96. She’s Seen Enough Scary Movies to Know Where This Goes
My mom used to hike at a forest preserve every day before work. But the last time she went, her blood ran cold. She saw that a man in the distance was following her. He kept getting closer every time she looked back, like a poorly directed horror flick. She instinctively ran to the nearest bathroom and locked the door behind her. Sure enough, the man tried to get in, pounding and yanking at the handle. She held out long enough for a passerby to scare the guy off.
97. I Smell A Rat
There’s a trail by my house where I go running all the time. Last fall I was out and noticed something hanging from a branch. Somebody made little twine nooses and hung like two or three mice from them. Absolutely chilling.
98. A Flash of Confusion
I was in the Boy Scouts, camping at a popular summer camp. My buddy and are awake hours after lights out, just talking, when all of a sudden the whole camp lights up like daylight for about two seconds. Now I have no great explanation for this. Logically it's heat lightning (no thunder) but it wasn't flashing. It was like someone turned on a massive fluorescent bulb and then turned it off.
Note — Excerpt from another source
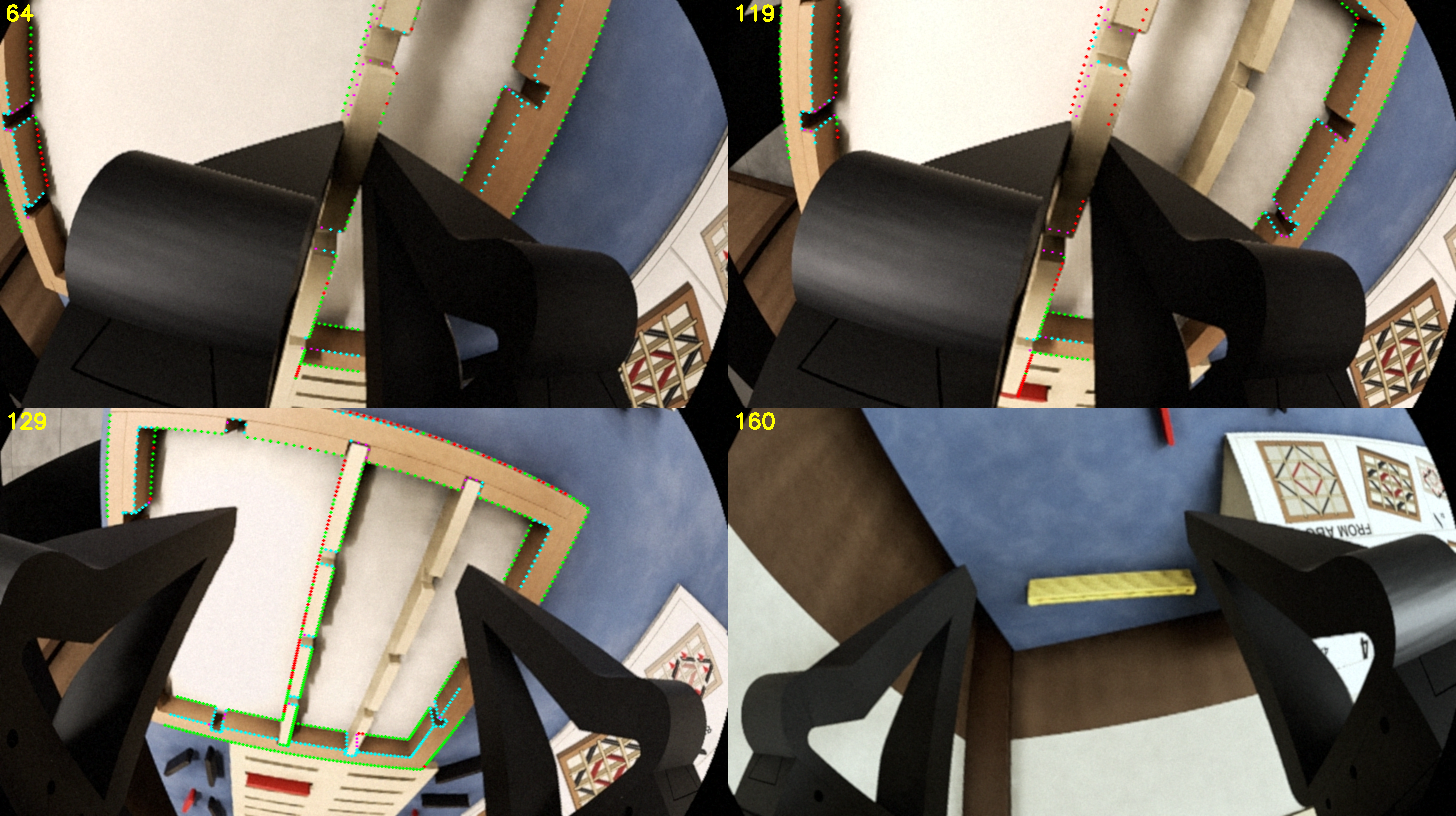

Freaked us out as we're 15 years old and can't explain what we saw.
99. Nope!
I was driving in the Sierras and found a campground a few miles off the 395. The place was empty except for this one old car in a spot. I set up camp and a dog appears and just stares at me. After a bit, I made a sudden movement to scare it off. It was absolutely the wrong move. Dog proceeds to bark wildly. Then I hear some male voices. I hear one guy say, “Oh, we’re gonna have some fun tonight".
I packed up and split in record time.